Table 1 summarizes the clinical characteristics of cases included herein. Approximately 90% of the cases were male, with 31 (40%) receiving DCF. Moreover, 60 cases (71%) received two cycles of chemotherapy, whereas 25 (29%) received only one cycle due to severe adverse events.
Response to neoadjuvant chemotherapy
Among the 77 patients included herein, 58 had swollen lymph nodes larger than 10 mm, with the response to chemotherapy being determined using the rate of change of the target lesions. In other patients, the response was determined using the primary esophageal lesion. Accordingly, 37 cases were classified as PR, 39 as SD, and 1 as PD, respectively. None of the cases were classified as CR. This study divided cases into two groups: the effective response group (PR) and ineffective response group (SD and PD).
The effective response group tended to have more cases receiving DCF, although no significant difference was noted (p = 0.067). However, the effective response group had significantly more cases who received two chemotherapy cycles than one cycle (p < 0.001).
Relationship between chemotherapy response and serum IgG level
Patients included herein had a serum IgG level ranging from 460 to 2223 mg/dL. The median [25th percentile (Q1), 75th percentile (Q3)]) serum IgG level in the effective (n = 37) and ineffective (n = 40) response groups were 976 (871, 1087) and 1227.5 (1087, 1466), respectively (Fig. 2). The effective group had a significantly lower serum IgG level than the ineffective group (p < 0.001).

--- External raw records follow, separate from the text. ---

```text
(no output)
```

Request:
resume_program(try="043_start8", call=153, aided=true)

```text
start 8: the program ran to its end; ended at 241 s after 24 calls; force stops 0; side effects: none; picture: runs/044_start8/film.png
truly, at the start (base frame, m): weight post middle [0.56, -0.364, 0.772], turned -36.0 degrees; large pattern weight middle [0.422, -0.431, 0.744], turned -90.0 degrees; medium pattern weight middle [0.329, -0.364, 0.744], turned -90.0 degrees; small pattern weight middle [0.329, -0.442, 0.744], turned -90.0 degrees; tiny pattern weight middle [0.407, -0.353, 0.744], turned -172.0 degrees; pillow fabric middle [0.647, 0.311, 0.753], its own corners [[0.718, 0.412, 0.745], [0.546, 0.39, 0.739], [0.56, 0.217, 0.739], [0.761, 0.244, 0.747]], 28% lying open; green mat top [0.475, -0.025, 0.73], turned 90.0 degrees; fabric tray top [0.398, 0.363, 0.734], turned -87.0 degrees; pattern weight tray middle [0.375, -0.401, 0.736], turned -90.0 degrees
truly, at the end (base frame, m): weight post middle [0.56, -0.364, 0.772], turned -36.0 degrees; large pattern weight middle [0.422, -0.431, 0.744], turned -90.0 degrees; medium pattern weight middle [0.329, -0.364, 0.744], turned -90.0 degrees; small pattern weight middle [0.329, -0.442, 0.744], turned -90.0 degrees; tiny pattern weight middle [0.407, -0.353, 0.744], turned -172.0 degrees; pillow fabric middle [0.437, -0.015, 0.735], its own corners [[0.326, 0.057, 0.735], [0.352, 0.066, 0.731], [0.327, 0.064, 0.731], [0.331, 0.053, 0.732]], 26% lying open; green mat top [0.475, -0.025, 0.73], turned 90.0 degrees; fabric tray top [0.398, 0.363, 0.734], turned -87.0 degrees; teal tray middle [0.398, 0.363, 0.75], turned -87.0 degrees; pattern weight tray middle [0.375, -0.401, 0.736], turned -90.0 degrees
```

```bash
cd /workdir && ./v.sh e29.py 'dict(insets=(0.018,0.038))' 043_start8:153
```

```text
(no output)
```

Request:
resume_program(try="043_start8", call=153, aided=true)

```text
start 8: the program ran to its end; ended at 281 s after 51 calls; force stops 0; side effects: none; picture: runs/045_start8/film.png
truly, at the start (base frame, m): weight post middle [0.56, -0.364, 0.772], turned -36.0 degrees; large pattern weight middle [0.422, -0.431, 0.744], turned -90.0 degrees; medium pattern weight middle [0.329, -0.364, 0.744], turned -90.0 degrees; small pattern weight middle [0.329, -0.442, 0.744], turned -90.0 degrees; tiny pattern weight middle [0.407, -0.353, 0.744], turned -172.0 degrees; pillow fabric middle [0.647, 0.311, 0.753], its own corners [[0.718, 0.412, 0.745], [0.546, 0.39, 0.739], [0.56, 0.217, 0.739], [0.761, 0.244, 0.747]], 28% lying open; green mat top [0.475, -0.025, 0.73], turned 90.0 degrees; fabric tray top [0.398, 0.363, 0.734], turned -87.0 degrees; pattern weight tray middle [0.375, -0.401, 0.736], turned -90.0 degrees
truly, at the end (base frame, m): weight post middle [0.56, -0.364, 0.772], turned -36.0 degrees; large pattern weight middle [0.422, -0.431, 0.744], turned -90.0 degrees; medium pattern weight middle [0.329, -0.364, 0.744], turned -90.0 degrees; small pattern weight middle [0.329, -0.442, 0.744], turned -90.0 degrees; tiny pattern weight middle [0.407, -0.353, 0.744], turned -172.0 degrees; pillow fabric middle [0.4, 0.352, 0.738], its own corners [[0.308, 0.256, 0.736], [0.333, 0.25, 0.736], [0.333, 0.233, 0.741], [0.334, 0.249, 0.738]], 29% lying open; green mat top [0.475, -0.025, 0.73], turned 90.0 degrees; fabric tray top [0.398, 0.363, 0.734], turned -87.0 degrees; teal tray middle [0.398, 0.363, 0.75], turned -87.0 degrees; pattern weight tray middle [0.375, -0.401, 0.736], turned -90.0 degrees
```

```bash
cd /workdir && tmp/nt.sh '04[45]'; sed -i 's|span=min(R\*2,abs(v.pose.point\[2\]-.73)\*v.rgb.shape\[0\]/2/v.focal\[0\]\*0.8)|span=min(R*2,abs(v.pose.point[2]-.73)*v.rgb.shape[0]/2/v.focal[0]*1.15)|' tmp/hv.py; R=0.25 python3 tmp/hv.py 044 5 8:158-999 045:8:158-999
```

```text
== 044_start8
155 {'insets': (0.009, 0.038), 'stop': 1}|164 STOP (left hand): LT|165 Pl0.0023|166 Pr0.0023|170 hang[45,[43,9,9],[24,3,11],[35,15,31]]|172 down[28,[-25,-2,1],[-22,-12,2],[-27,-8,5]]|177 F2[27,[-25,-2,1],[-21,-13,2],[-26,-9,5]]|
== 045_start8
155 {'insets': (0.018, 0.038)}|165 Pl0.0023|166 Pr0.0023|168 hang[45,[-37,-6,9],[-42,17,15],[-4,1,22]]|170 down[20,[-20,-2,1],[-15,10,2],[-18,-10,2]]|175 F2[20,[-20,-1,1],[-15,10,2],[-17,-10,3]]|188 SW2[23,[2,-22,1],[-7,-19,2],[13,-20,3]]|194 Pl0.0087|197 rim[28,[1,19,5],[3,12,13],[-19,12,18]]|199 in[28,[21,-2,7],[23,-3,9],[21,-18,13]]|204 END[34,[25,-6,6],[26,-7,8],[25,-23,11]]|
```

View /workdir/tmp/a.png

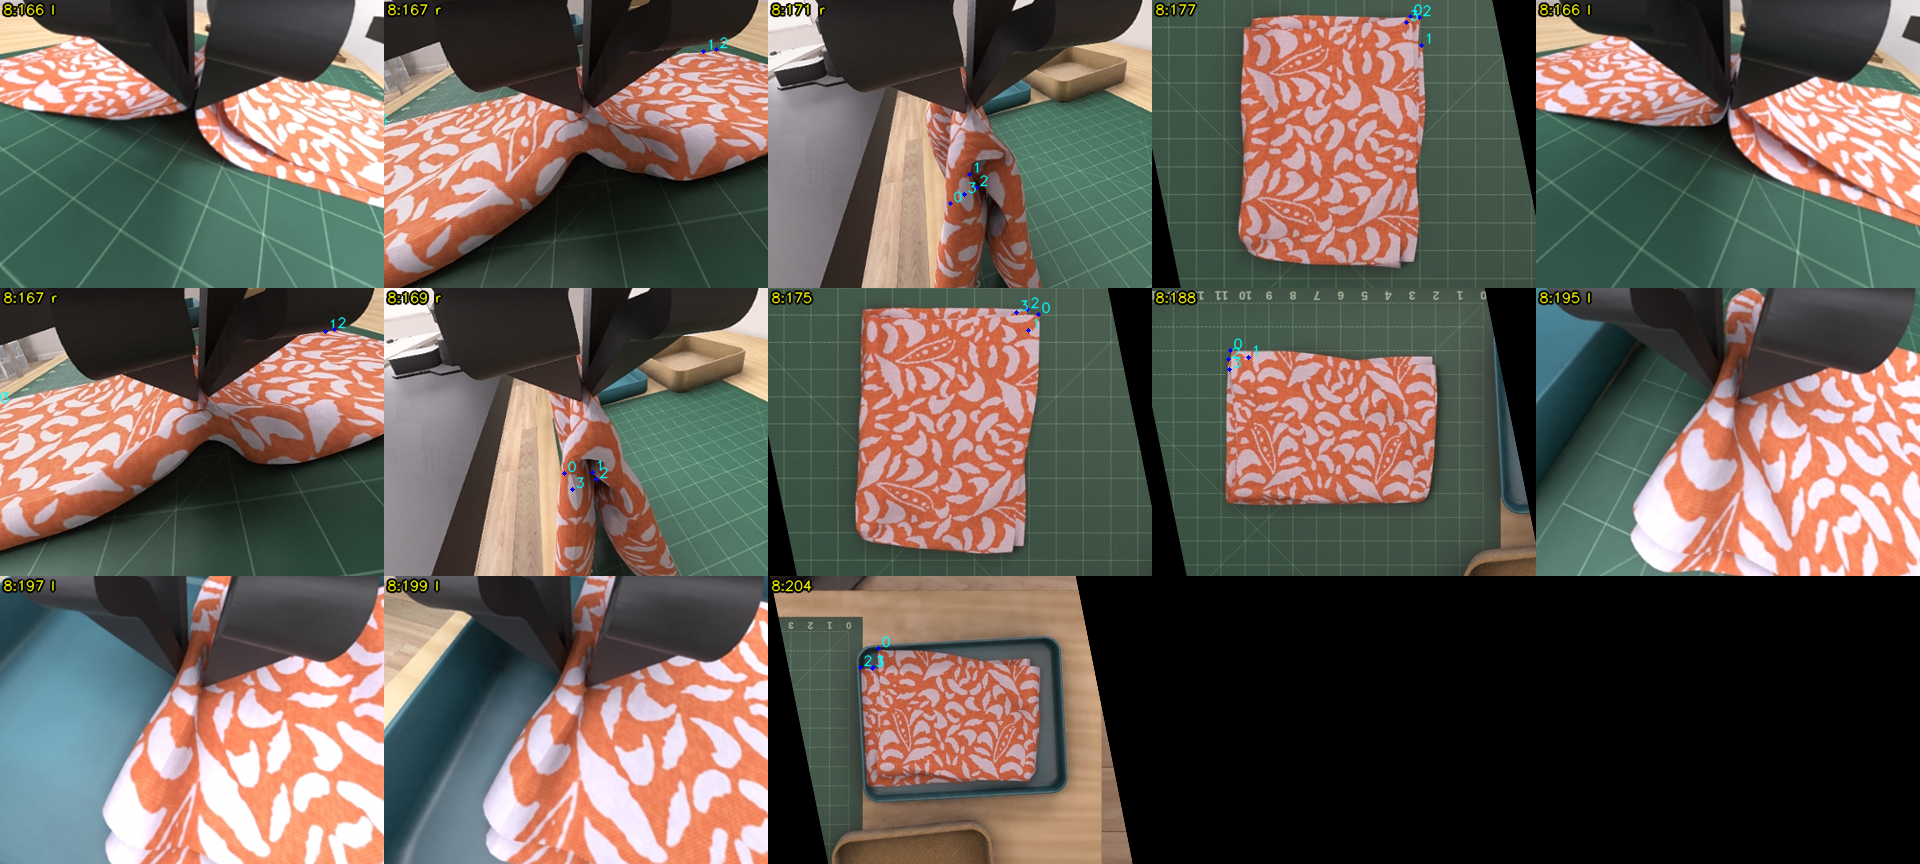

The ROC curve was created using “effective” as the target, with the area under curve being 79.8%. The cutoff serum IgG value at which the Youden index was maximized was determined to be 1087 mg/dL (sensitivity 0.757, specificity 0.750) (Fig. 3A).
Using the determined cutoff value, cases were then divided into high (39 cases) and low (38 cases) IgG groups. Although the high IgG group was older than the low IgG group, no significant differences in gender, final T factor, final N factor, chemotherapy regimen, and number of chemotherapy cycles were observed between both groups. The low IgG group had significantly more cases who had effective response to chemotherapy compared to the high IgG group (Fig. 3B).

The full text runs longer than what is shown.